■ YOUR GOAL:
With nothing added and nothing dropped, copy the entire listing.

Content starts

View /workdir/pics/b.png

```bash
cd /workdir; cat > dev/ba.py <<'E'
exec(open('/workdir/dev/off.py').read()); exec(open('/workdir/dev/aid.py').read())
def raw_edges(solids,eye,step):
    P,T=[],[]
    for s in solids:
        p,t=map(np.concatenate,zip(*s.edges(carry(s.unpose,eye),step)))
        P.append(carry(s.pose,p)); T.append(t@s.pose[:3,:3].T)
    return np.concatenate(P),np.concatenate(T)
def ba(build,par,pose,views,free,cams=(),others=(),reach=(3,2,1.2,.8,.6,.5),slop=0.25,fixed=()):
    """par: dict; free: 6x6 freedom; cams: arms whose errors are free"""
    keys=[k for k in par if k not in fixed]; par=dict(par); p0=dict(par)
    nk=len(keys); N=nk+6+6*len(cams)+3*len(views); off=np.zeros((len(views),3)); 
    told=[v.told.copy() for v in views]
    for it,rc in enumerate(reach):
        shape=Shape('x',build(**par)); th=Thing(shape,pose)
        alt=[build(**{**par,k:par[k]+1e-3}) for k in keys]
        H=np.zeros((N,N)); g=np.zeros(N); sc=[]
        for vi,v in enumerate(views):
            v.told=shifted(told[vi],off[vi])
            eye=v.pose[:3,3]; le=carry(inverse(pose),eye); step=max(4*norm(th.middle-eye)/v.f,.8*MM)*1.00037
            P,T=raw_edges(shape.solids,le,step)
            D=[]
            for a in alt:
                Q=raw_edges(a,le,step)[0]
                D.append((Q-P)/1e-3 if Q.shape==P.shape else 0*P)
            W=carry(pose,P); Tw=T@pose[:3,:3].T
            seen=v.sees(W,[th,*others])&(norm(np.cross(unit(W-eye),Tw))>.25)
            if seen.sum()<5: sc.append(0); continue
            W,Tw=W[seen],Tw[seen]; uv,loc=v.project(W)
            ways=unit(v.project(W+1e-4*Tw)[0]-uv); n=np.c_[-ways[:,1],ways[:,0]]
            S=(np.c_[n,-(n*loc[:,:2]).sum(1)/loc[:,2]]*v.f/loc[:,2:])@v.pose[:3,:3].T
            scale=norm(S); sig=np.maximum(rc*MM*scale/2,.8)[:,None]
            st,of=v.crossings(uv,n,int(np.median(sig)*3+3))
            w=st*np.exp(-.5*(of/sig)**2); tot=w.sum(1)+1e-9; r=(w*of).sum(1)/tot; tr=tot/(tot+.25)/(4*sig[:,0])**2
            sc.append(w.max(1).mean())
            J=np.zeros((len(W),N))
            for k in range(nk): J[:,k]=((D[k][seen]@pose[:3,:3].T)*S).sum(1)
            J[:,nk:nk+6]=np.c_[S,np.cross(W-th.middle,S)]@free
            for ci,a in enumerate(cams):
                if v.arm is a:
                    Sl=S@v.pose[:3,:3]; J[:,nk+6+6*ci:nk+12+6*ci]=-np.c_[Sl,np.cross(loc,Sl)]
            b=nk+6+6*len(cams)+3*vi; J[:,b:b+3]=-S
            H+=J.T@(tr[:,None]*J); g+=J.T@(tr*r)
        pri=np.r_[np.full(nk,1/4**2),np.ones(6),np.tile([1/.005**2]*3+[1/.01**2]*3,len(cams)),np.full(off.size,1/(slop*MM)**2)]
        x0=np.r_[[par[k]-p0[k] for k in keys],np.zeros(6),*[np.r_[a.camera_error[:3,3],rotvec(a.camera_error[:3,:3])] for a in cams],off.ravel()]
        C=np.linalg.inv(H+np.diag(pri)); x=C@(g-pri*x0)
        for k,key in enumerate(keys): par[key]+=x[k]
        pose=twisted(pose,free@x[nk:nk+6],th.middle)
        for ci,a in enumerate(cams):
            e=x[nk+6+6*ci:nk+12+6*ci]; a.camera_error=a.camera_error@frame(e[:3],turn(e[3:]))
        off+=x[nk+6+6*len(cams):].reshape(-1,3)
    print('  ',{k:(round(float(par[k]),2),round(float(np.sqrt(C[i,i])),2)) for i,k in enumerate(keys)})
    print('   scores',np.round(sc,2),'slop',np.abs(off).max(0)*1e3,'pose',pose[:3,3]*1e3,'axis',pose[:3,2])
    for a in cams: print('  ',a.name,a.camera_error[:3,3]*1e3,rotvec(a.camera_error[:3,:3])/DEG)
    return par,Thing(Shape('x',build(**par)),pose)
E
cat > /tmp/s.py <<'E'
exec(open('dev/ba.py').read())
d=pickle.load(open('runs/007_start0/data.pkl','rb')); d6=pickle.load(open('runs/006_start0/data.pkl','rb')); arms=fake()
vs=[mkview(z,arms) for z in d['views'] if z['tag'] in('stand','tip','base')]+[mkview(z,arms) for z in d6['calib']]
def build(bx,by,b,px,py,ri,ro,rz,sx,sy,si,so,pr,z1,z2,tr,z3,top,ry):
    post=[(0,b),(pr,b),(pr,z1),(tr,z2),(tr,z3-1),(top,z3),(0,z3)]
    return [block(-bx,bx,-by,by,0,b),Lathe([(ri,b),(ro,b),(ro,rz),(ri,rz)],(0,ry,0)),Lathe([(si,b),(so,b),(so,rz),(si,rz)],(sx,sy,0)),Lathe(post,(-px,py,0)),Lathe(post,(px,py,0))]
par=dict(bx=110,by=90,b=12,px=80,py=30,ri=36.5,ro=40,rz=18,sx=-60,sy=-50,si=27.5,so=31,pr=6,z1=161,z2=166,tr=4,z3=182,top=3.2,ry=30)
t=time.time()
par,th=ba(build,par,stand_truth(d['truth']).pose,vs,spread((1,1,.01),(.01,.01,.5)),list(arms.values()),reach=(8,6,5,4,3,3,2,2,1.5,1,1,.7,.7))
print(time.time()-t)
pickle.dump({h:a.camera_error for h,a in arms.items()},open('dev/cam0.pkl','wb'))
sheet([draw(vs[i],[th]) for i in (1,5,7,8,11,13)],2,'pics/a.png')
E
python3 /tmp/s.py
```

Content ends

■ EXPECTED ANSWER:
View /workdir/pics/b.png

```bash
cd /workdir; cat > dev/ba.py <<'E'
exec(open('/workdir/dev/off.py').read()); exec(open('/workdir/dev/aid.py').read())
def raw_edges(solids,eye,step):
    P,T=[],[]
    for s in solids:
        p,t=map(np.concatenate,zip(*s.edges(carry(s.unpose,eye),step)))
        P.append(carry(s.pose,p)); T.append(t@s.pose[:3,:3].T)
    return np.concatenate(P),np.concatenate(T)
def ba(build,par,pose,views,free,cams=(),others=(),reach=(3,2,1.2,.8,.6,.5),slop=0.25,fixed=()):
    """par: dict; free: 6x6 freedom; cams: arms whose errors are free"""
    keys=[k for k in par if k not in fixed]; par=dict(par); p0=dict(par)
    nk=len(keys); N=nk+6+6*len(cams)+3*len(views); off=np.zeros((len(views),3)); 
    told=[v.told.copy() for v in views]
    for it,rc in enumerate(reach):
        shape=Shape('x',build(**par)); th=Thing(shape,pose)
        alt=[build(**{**par,k:par[k]+1e-3}) for k in keys]
        H=np.zeros((N,N)); g=np.zeros(N); sc=[]
        for vi,v in enumerate(views):
            v.told=shifted(told[vi],off[vi])
            eye=v.pose[:3,3]; le=carry(inverse(pose),eye); step=max(4*norm(th.middle-eye)/v.f,.8*MM)*1.00037
            P,T=raw_edges(shape.solids,le,step)
            D=[]
            for a in alt:
                Q=raw_edges(a,le,step)[0]
                D.append((Q-P)/1e-3 if Q.shape==P.shape else 0*P)
            W=carry(pose,P); Tw=T@pose[:3,:3].T
            seen=v.sees(W,[th,*others])&(norm(np.cross(unit(W-eye),Tw))>.25)
            if seen.sum()<5: sc.append(0); continue
            W,Tw=W[seen],Tw[seen]; uv,loc=v.project(W)
            ways=unit(v.project(W+1e-4*Tw)[0]-uv); n=np.c_[-ways[:,1],ways[:,0]]
            S=(np.c_[n,-(n*loc[:,:2]).sum(1)/loc[:,2]]*v.f/loc[:,2:])@v.pose[:3,:3].T
            scale=norm(S); sig=np.maximum(rc*MM*scale/2,.8)[:,None]
            st,of=v.crossings(uv,n,int(np.median(sig)*3+3))
            w=st*np.exp(-.5*(of/sig)**2); tot=w.sum(1)+1e-9; r=(w*of).sum(1)/tot; tr=tot/(tot+.25)/(4*sig[:,0])**2
            sc.append(w.max(1).mean())
            J=np.zeros((len(W),N))
            for k in range(nk): J[:,k]=((D[k][seen]@pose[:3,:3].T)*S).sum(1)
            J[:,nk:nk+6]=np.c_[S,np.cross(W-th.middle,S)]@free
            for ci,a in enumerate(cams):
                if v.arm is a:
                    Sl=S@v.pose[:3,:3]; J[:,nk+6+6*ci:nk+12+6*ci]=-np.c_[Sl,np.cross(loc,Sl)]
            b=nk+6+6*len(cams)+3*vi; J[:,b:b+3]=-S
            H+=J.T@(tr[:,None]*J); g+=J.T@(tr*r)
        pri=np.r_[np.full(nk,1/4**2),np.ones(6),np.tile([1/.005**2]*3+[1/.01**2]*3,len(cams)),np.full(off.size,1/(slop*MM)**2)]
        x0=np.r_[[par[k]-p0[k] for k in keys],np.zeros(6),*[np.r_[a.camera_error[:3,3],rotvec(a.camera_error[:3,:3])] for a in cams],off.ravel()]
        C=np.linalg.inv(H+np.diag(pri)); x=C@(g-pri*x0)
        for k,key in enumerate(keys): par[key]+=x[k]
        pose=twisted(pose,free@x[nk:nk+6],th.middle)
        for ci,a in enumerate(cams):
            e=x[nk+6+6*ci:nk+12+6*ci]; a.camera_error=a.camera_error@frame(e[:3],turn(e[3:]))
        off+=x[nk+6+6*len(cams):].reshape(-1,3)
    print('  ',{k:(round(float(par[k]),2),round(float(np.sqrt(C[i,i])),2)) for i,k in enumerate(keys)})
    print('   scores',np.round(sc,2),'slop',np.abs(off).max(0)*1e3,'pose',pose[:3,3]*1e3,'axis',pose[:3,2])
    for a in cams: print('  ',a.name,a.camera_error[:3,3]*1e3,rotvec(a.camera_error[:3,:3])/DEG)
    return par,Thing(Shape('x',build(**par)),pose)
E
cat > /tmp/s.py <<'E'
exec(open('dev/ba.py').read())
d=pickle.load(open('runs/007_start0/data.pkl','rb')); d6=pickle.load(open('runs/006_start0/data.pkl','rb')); arms=fake()
vs=[mkview(z,arms) for z in d['views'] if z['tag'] in('stand','tip','base')]+[mkview(z,arms) for z in d6['calib']]
def build(bx,by,b,px,py,ri,ro,rz,sx,sy,si,so,pr,z1,z2,tr,z3,top,ry):
    post=[(0,b),(pr,b),(pr,z1),(tr,z2),(tr,z3-1),(top,z3),(0,z3)]
    return [block(-bx,bx,-by,by,0,b),Lathe([(ri,b),(ro,b),(ro,rz),(ri,rz)],(0,ry,0)),Lathe([(si,b),(so,b),(so,rz),(si,rz)],(sx,sy,0)),Lathe(post,(-px,py,0)),Lathe(post,(px,py,0))]
par=dict(bx=110,by=90,b=12,px=80,py=30,ri=36.5,ro=40,rz=18,sx=-60,sy=-50,si=27.5,so=31,pr=6,z1=161,z2=166,tr=4,z3=182,top=3.2,ry=30)
t=time.time()
par,th=ba(build,par,stand_truth(d['truth']).pose,vs,spread((1,1,.01),(.01,.01,.5)),list(arms.values()),reach=(8,6,5,4,3,3,2,2,1.5,1,1,.7,.7))
print(time.time()-t)
pickle.dump({h:a.camera_error for h,a in arms.items()},open('dev/cam0.pkl','wb'))
sheet([draw(vs[i],[th]) for i in (1,5,7,8,11,13)],2,'pics/a.png')
E
python3 /tmp/s.py
```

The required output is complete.